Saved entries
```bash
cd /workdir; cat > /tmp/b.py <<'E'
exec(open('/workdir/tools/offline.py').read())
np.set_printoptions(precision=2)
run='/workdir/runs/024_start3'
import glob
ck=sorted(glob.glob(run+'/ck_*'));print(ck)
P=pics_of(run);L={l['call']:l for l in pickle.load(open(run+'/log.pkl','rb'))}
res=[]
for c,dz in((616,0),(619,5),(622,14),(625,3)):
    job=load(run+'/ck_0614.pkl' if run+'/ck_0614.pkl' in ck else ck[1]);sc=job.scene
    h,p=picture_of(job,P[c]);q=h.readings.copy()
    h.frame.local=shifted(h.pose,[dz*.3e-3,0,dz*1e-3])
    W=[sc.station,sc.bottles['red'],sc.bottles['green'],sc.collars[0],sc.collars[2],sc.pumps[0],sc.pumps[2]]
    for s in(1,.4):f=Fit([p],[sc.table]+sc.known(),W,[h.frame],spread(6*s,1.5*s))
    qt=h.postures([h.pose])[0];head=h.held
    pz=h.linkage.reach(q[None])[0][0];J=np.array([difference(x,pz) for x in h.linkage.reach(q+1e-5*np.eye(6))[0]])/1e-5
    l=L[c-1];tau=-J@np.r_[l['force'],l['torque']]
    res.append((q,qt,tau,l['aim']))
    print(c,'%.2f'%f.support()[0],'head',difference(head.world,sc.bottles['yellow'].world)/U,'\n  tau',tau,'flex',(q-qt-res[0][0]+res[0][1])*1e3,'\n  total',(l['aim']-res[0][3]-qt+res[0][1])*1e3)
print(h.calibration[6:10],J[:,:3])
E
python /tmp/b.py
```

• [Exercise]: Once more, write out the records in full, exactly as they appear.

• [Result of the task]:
```bash
cd /workdir; cat > /tmp/b.py <<'E'
exec(open('/workdir/tools/offline.py').read())
np.set_printoptions(precision=2)
run='/workdir/runs/024_start3'
import glob
ck=sorted(glob.glob(run+'/ck_*'));print(ck)
P=pics_of(run);L={l['call']:l for l in pickle.load(open(run+'/log.pkl','rb'))}
res=[]
for c,dz in((616,0),(619,5),(622,14),(625,3)):
    job=load(run+'/ck_0614.pkl' if run+'/ck_0614.pkl' in ck else ck[1]);sc=job.scene
    h,p=picture_of(job,P[c]);q=h.readings.copy()
    h.frame.local=shifted(h.pose,[dz*.3e-3,0,dz*1e-3])
    W=[sc.station,sc.bottles['red'],sc.bottles['green'],sc.collars[0],sc.collars[2],sc.pumps[0],sc.pumps[2]]
    for s in(1,.4):f=Fit([p],[sc.table]+sc.known(),W,[h.frame],spread(6*s,1.5*s))
    qt=h.postures([h.pose])[0];head=h.held
    pz=h.linkage.reach(q[None])[0][0];J=np.array([difference(x,pz) for x in h.linkage.reach(q+1e-5*np.eye(6))[0]])/1e-5
    l=L[c-1];tau=-J@np.r_[l['force'],l['torque']]
    res.append((q,qt,tau,l['aim']))
    print(c,'%.2f'%f.support()[0],'head',difference(head.world,sc.bottles['yellow'].world)/U,'\n  tau',tau,'flex',(q-qt-res[0][0]+res[0][1])*1e3,'\n  total',(l['aim']-res[0][3]-qt+res[0][1])*1e3)
print(h.calibration[6:10],J[:,:3])
E
python /tmp/b.py
```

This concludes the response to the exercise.